Alvin berbesar hati untuk tidak mengambil kembali harta yang sudah dia berikan pada istrinya selama dua tahun pernikahan.

Alvin melakukan semua ini karena besarnya rasa cinta terhadap istrinya. Meskipun pada kenyataannya, besarnya rasa cinta Alvin masih kalah oleh godaan nafsu sesaat dan rasa kesepian selama merantau jauh dari istrinya.

"Braakkkkk!"

Mata wanita yang mendorong pintu rumah Stella melotot menatap Stella yang juga kaget, karena suara keras pintu yang dibuka dengan kasar.

"Kembalikan hak suamiku! Kamu tidak bisa memberikan anak, kenapa meminta harta dari ayah anakku!"

Deg!

Stella kaget mendengar wanita selingkuhan suaminya berbicara dengan menatap tajam kearahnya.

"Apa katamu! Hak? Kau meminta hak dari suamiku? Aku istri sahnya. Aku lebih berhak daripada kamu! Kamu hanyalah istri sirinya!" Stella juga tidak mau kalah dari wanita yang sekarang berdiri dirumahnya.

Namun tiba-tiba dari belakang wanita itu, muncul ibu mertuanya dan kedua adik iparnya.

"Stella! Aku ibunya Alvin. Aku ingin kamu mengembalikan semua harta yang sudah anakku berikan padamu! Kamu tidak berhak! Kamu tidak bisa memberikan kami keturunan? Kenapa meminta harta gono gini?"

"Ibu!? Ibu membela wanita itu? Aku adalah istri sahnya. Dan wanita itu hanyalah selingkuhan Mas Alvin!" Stella meradang melihat keluarga suaminya membela wanita selingkuhan suaminya bukannya dia yang jelas istri sahnya.
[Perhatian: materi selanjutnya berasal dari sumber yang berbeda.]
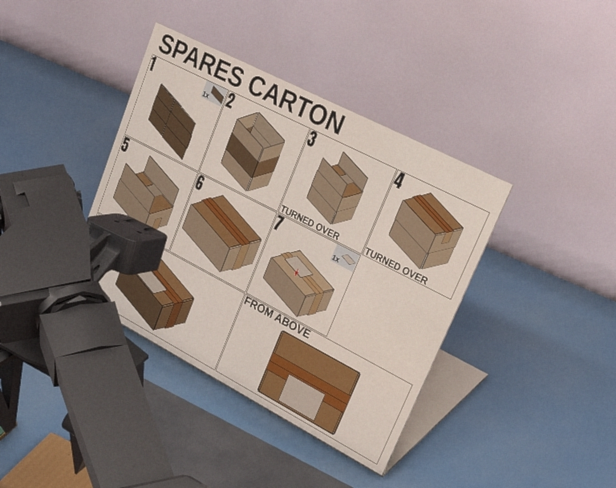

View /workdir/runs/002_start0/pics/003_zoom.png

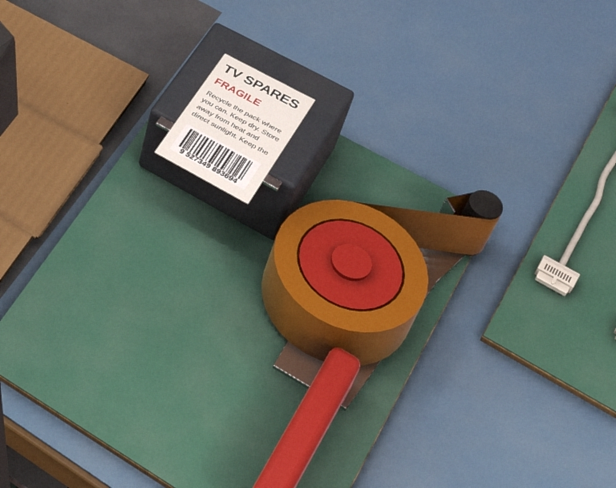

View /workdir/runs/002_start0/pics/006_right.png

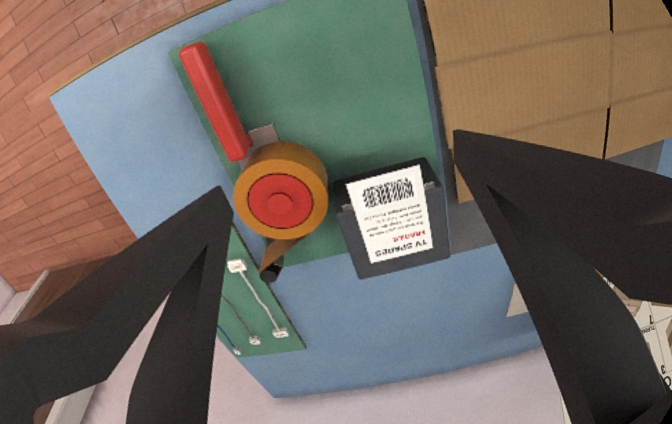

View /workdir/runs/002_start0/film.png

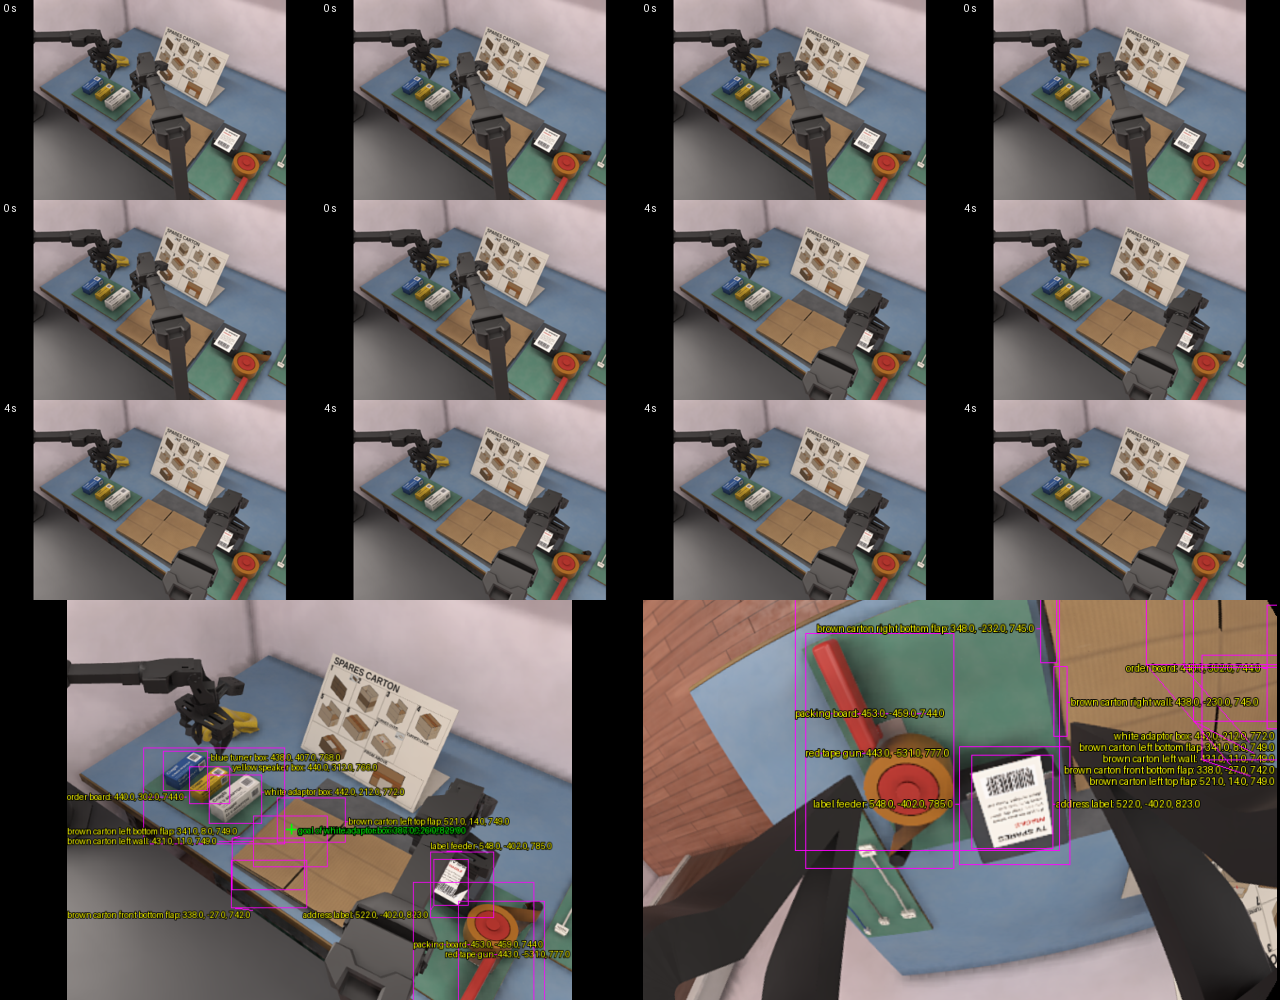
"Kau dengar! Jika kau masih punya harga diri? Tinggalkan rumah ini dan kembalikan semua yang sudah suamiku berikan padamu! Aku dan mas Alvin punya anak! Anakku lebih berhak daripada dirimu!" Teriak Nungky, wanita yang sudah berselingkuh dengan suami Stella lalu di nikah siri dan punya anak.

Mendapat dukungan dari keluarga Alvin, maka keberaniannya untuk menindas istri sah Alvin, semakin menjadi-jadi.

Stella tidak mau mengalah. Karena jelas, suaminya sendiri sudah memberikan semua harta itu jika mereka bercerai. Dia akan mempertahankan haknya. Dia tidak mau ditindas oleh wanita kedua suaminya itu.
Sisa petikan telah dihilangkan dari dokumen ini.